10-2. Meetproces
Richt op het voorhoofd (zie onderstaand schema voor de positionering), vanaf een afstand van 1-3cm
(0,4-1,2 in), druk op de meetknop, de temperatuur wordt direct weergegeven. Zorg ervoor dat er geen
haar, transpiratie, cosmetica of pet op het voorhoofd zit.
Als het de temperatuur van het voorhoofd niet kan meten door transpiratie of andere factoren, neem dan
de temperatuur achter de oorlel, en zorg ook hier ervoor dat het niet met haar, transpiratie, cosmetica of
pet bedekt is.
10-2-1. De omgevingstemperatuur moet stabiel zijn, meet niet de lichaamstemperatuur voor
ventilatoren, de luchtuitlaten van de airconditioning enz.
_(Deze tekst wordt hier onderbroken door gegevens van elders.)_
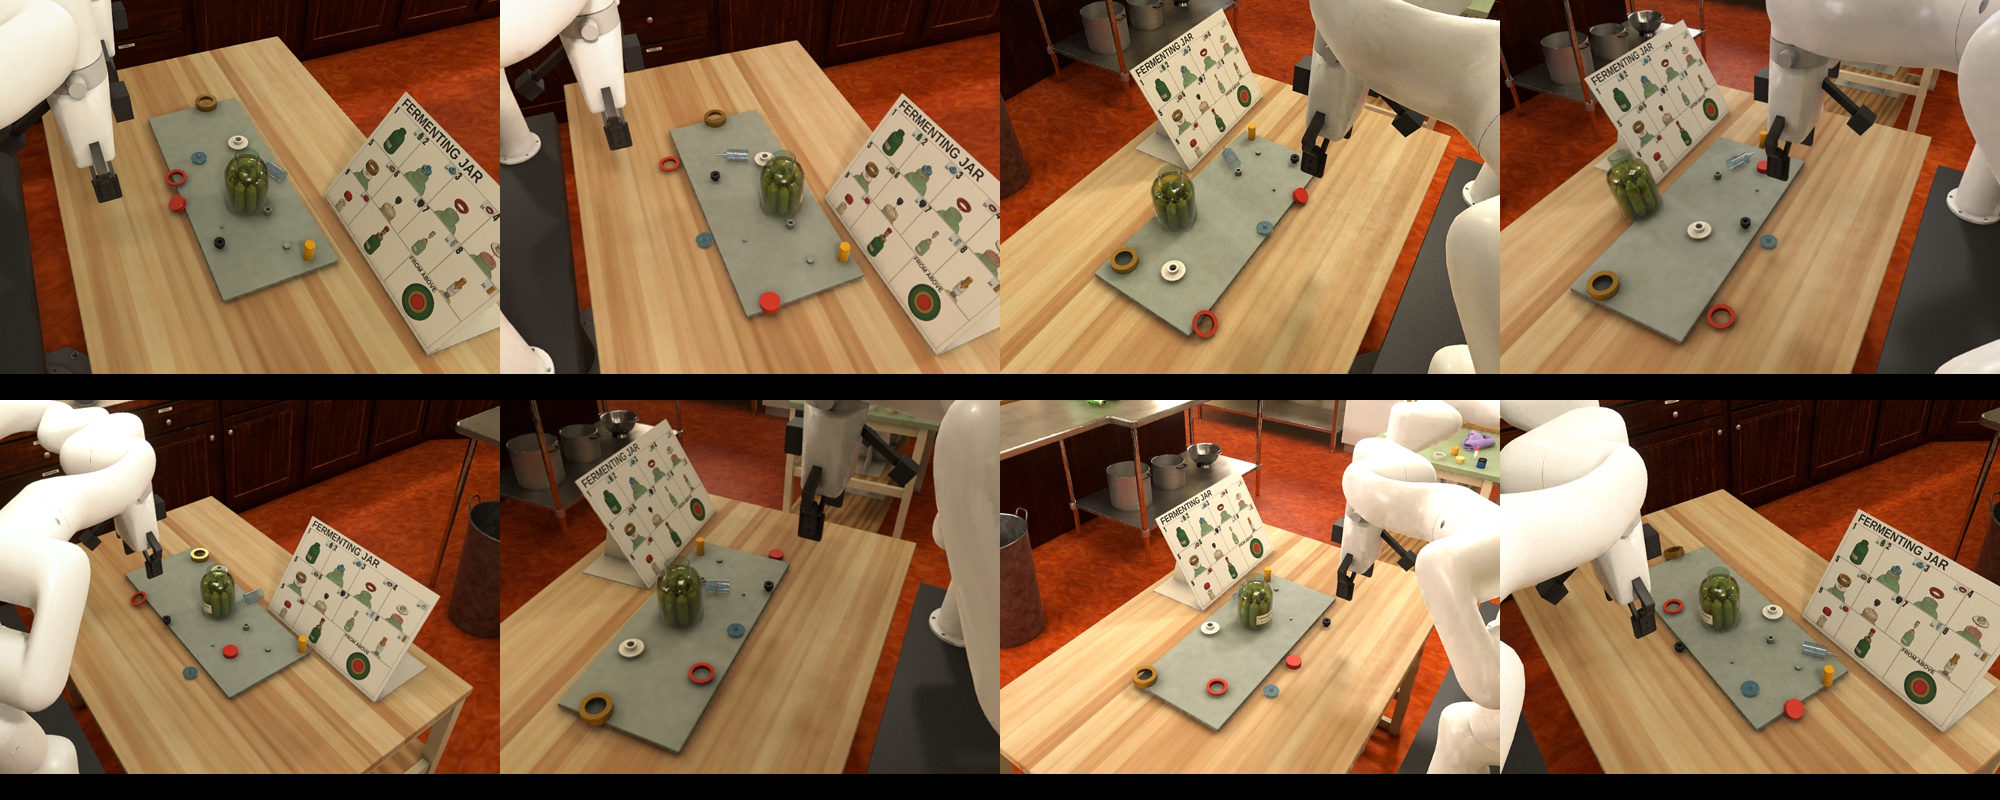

10-2-2. Om stabiele en betrouwbare gegevens te verkrijgen, moet u het apparaat gedurende 15-20
minuten bewaren om de eigen temperatuur in evenwicht te brengen alvorens te meten wanneer de
omgevingstemperatuur sterk verandert, en moet u het 1 minuut na 2 continue metingen bewaren.
10-2-3. Neem de lichaamstemperatuur niet op als de patiënt zweet of de koude kompressen enz. heeft
gedaan, want die verlagen het meetresultaat.
10-2-4. Stel voor om de lichaamstemperatuur drie keer te meten en de hoogste waarde toe te passen.
10-3 Knoppenbediening
10-3-1. ON/SCAN knop (Measuring Trigger) Druk op de knop om het apparaat aan te zetten en te
beginnen met meten.
10-3-2. MODE-knop: Schakel de lichaamsmodus, de oppervlaktemodus.